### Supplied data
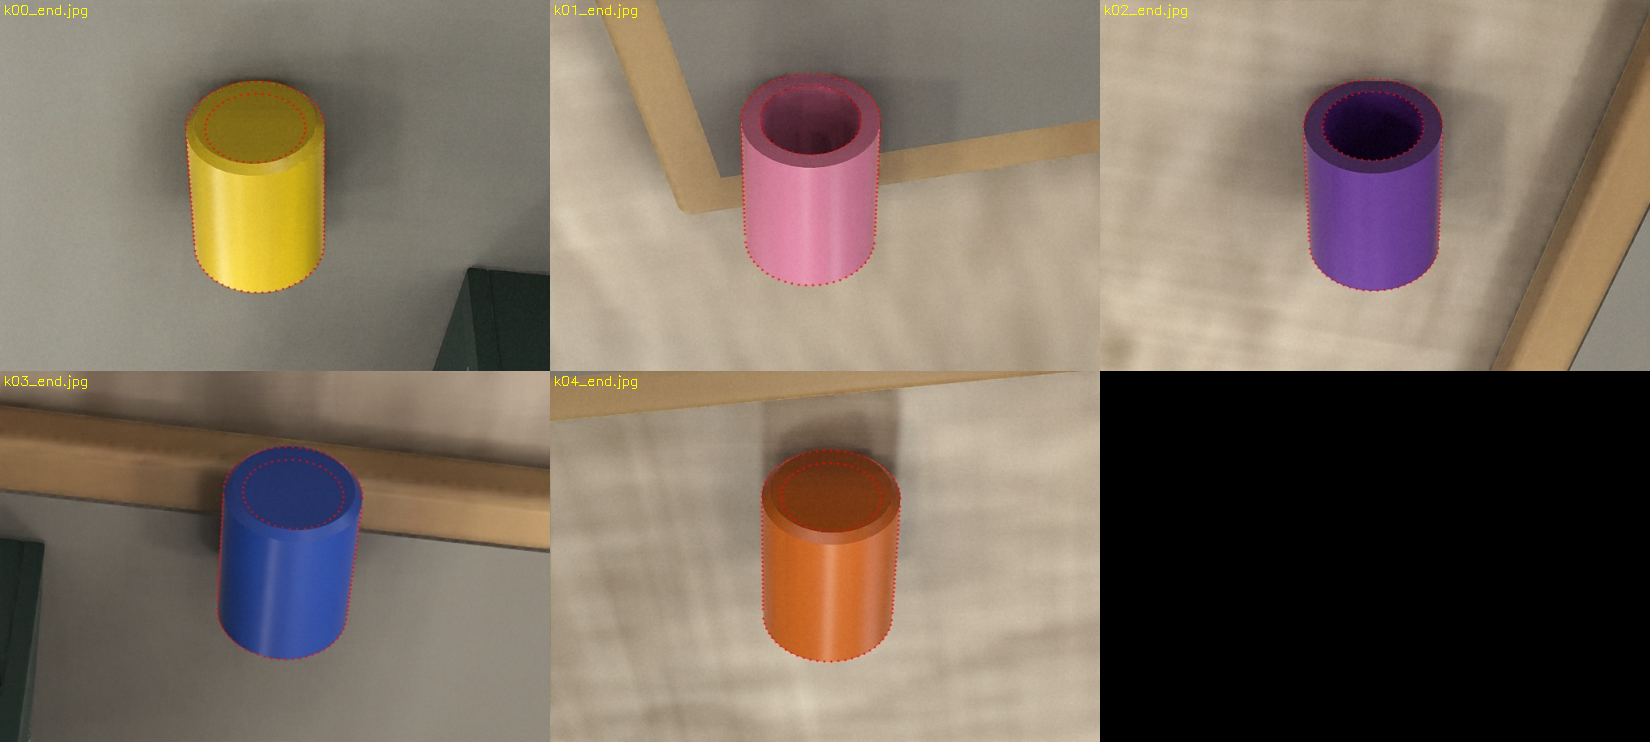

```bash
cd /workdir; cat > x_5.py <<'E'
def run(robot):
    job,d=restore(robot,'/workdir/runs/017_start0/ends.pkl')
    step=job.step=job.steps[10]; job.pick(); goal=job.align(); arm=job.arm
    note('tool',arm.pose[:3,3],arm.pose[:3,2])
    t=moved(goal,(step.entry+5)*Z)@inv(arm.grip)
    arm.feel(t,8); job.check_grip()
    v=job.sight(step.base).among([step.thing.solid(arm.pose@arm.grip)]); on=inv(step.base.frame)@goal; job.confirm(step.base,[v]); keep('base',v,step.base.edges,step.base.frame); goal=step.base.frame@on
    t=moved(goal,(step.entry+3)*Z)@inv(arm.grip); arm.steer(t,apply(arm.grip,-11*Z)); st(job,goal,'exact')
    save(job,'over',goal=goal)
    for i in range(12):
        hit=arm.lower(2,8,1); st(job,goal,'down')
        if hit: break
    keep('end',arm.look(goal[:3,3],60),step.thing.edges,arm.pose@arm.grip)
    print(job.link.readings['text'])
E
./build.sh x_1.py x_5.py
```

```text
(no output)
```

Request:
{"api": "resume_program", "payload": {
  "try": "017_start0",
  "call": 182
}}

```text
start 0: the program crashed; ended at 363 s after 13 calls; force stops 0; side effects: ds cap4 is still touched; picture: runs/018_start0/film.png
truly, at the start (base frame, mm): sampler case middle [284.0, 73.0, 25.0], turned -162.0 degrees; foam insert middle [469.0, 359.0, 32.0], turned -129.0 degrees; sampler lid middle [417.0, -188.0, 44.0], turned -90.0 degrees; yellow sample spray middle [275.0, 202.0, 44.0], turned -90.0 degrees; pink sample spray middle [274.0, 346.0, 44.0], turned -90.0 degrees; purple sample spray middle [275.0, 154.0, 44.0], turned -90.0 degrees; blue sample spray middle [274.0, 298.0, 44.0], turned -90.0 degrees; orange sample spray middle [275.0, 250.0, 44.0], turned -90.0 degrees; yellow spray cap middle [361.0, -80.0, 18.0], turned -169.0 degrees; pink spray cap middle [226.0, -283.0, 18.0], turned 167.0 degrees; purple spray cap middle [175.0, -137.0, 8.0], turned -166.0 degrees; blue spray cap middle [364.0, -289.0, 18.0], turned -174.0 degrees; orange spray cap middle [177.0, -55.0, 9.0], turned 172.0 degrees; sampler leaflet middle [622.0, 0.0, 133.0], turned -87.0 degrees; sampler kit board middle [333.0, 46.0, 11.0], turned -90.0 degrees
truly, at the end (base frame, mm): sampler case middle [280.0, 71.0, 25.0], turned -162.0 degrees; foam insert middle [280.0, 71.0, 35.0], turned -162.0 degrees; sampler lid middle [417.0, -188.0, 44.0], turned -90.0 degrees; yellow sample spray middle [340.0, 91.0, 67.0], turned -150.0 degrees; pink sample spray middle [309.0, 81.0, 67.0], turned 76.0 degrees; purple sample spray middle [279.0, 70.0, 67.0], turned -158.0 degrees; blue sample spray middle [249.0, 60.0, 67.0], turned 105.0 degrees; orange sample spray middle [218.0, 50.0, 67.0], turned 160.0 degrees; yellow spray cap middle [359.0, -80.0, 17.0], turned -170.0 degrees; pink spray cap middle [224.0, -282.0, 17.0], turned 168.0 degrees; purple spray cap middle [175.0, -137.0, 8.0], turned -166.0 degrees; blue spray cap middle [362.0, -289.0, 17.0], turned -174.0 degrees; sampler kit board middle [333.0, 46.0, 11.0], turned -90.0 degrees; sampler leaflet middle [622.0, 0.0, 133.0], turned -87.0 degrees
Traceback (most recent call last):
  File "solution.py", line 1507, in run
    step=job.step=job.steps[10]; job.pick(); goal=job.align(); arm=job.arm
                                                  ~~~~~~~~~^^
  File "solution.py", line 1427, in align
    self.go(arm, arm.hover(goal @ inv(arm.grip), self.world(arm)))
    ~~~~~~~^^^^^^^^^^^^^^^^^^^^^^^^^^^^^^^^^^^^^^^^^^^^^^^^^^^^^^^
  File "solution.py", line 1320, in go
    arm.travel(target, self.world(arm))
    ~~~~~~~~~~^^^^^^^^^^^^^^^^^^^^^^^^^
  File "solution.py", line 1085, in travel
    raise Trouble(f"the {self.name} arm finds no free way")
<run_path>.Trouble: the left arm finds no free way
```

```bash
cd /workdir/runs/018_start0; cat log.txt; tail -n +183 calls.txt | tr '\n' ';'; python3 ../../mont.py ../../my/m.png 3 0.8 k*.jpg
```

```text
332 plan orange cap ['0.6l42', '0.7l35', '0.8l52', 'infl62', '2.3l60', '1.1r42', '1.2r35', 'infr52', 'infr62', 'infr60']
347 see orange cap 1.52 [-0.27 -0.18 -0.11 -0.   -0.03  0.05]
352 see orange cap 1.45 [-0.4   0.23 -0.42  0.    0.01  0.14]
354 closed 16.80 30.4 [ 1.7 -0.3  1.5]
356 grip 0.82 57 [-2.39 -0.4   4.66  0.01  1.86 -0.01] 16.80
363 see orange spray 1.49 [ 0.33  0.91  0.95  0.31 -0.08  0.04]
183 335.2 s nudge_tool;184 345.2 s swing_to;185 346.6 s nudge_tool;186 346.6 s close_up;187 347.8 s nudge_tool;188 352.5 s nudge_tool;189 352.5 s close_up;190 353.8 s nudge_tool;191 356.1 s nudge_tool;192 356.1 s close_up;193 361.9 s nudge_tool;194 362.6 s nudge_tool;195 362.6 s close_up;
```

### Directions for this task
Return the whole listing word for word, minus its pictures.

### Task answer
```bash
cd /workdir; cat > x_5.py <<'E'
def run(robot):
    job,d=restore(robot,'/workdir/runs/017_start0/ends.pkl')
    step=job.step=job.steps[10]; job.pick(); goal=job.align(); arm=job.arm
    note('tool',arm.pose[:3,3],arm.pose[:3,2])
    t=moved(goal,(step.entry+5)*Z)@inv(arm.grip)
    arm.feel(t,8); job.check_grip()
    v=job.sight(step.base).among([step.thing.solid(arm.pose@arm.grip)]); on=inv(step.base.frame)@goal; job.confirm(step.base,[v]); keep('base',v,step.base.edges,step.base.frame); goal=step.base.frame@on
    t=moved(goal,(step.entry+3)*Z)@inv(arm.grip); arm.steer(t,apply(arm.grip,-11*Z)); st(job,goal,'exact')
    save(job,'over',goal=goal)
    for i in range(12):
        hit=arm.lower(2,8,1); st(job,goal,'down')
        if hit: break
    keep('end',arm.look(goal[:3,3],60),step.thing.edges,arm.pose@arm.grip)
    print(job.link.readings['text'])
E
./build.sh x_1.py x_5.py
```

```text
(no output)
```

Request:
{"api": "resume_program", "payload": {
  "try": "017_start0",
  "call": 182
}}

```text
start 0: the program crashed; ended at 363 s after 13 calls; force stops 0; side effects: ds cap4 is still touched; picture: runs/018_start0/film.png
truly, at the start (base frame, mm): sampler case middle [284.0, 73.0, 25.0], turned -162.0 degrees; foam insert middle [469.0, 359.0, 32.0], turned -129.0 degrees; sampler lid middle [417.0, -188.0, 44.0], turned -90.0 degrees; yellow sample spray middle [275.0, 202.0, 44.0], turned -90.0 degrees; pink sample spray middle [274.0, 346.0, 44.0], turned -90.0 degrees; purple sample spray middle [275.0, 154.0, 44.0], turned -90.0 degrees; blue sample spray middle [274.0, 298.0, 44.0], turned -90.0 degrees; orange sample spray middle [275.0, 250.0, 44.0], turned -90.0 degrees; yellow spray cap middle [361.0, -80.0, 18.0], turned -169.0 degrees; pink spray cap middle [226.0, -283.0, 18.0], turned 167.0 degrees; purple spray cap middle [175.0, -137.0, 8.0], turned -166.0 degrees; blue spray cap middle [364.0, -289.0, 18.0], turned -174.0 degrees; orange spray cap middle [177.0, -55.0, 9.0], turned 172.0 degrees; sampler leaflet middle [622.0, 0.0, 133.0], turned -87.0 degrees; sampler kit board middle [333.0, 46.0, 11.0], turned -90.0 degrees
truly, at the end (base frame, mm): sampler case middle [280.0, 71.0, 25.0], turned -162.0 degrees; foam insert middle [280.0, 71.0, 35.0], turned -162.0 degrees; sampler lid middle [417.0, -188.0, 44.0], turned -90.0 degrees; yellow sample spray middle [340.0, 91.0, 67.0], turned -150.0 degrees; pink sample spray middle [309.0, 81.0, 67.0], turned 76.0 degrees; purple sample spray middle [279.0, 70.0, 67.0], turned -158.0 degrees; blue sample spray middle [249.0, 60.0, 67.0], turned 105.0 degrees; orange sample spray middle [218.0, 50.0, 67.0], turned 160.0 degrees; yellow spray cap middle [359.0, -80.0, 17.0], turned -170.0 degrees; pink spray cap middle [224.0, -282.0, 17.0], turned 168.0 degrees; purple spray cap middle [175.0, -137.0, 8.0], turned -166.0 degrees; blue spray cap middle [362.0, -289.0, 17.0], turned -174.0 degrees; sampler kit board middle [333.0, 46.0, 11.0], turned -90.0 degrees; sampler leaflet middle [622.0, 0.0, 133.0], turned -87.0 degrees
Traceback (most recent call last):
  File "solution.py", line 1507, in run
    step=job.step=job.steps[10]; job.pick(); goal=job.align(); arm=job.arm
                                                  ~~~~~~~~~^^
  File "solution.py", line 1427, in align
    self.go(arm, arm.hover(goal @ inv(arm.grip), self.world(arm)))
    ~~~~~~~^^^^^^^^^^^^^^^^^^^^^^^^^^^^^^^^^^^^^^^^^^^^^^^^^^^^^^^
  File "solution.py", line 1320, in go
    arm.travel(target, self.world(arm))
    ~~~~~~~~~~^^^^^^^^^^^^^^^^^^^^^^^^^
  File "solution.py", line 1085, in travel
    raise Trouble(f"the {self.name} arm finds no free way")
<run_path>.Trouble: the left arm finds no free way
```

```bash
cd /workdir/runs/018_start0; cat log.txt; tail -n +183 calls.txt | tr '\n' ';'; python3 ../../mont.py ../../my/m.png 3 0.8 k*.jpg
```

```text
332 plan orange cap ['0.6l42', '0.7l35', '0.8l52', 'infl62', '2.3l60', '1.1r42', '1.2r35', 'infr52', 'infr62', 'infr60']
347 see orange cap 1.52 [-0.27 -0.18 -0.11 -0.   -0.03  0.05]
352 see orange cap 1.45 [-0.4   0.23 -0.42  0.    0.01  0.14]
354 closed 16.80 30.4 [ 1.7 -0.3  1.5]
356 grip 0.82 57 [-2.39 -0.4   4.66  0.01  1.86 -0.01] 16.80
363 see orange spray 1.49 [ 0.33  0.91  0.95  0.31 -0.08  0.04]
183 335.2 s nudge_tool;184 345.2 s swing_to;185 346.6 s nudge_tool;186 346.6 s close_up;187 347.8 s nudge_tool;188 352.5 s nudge_tool;189 352.5 s close_up;190 353.8 s nudge_tool;191 356.1 s nudge_tool;192 356.1 s close_up;193 361.9 s nudge_tool;194 362.6 s nudge_tool;195 362.6 s close_up;
```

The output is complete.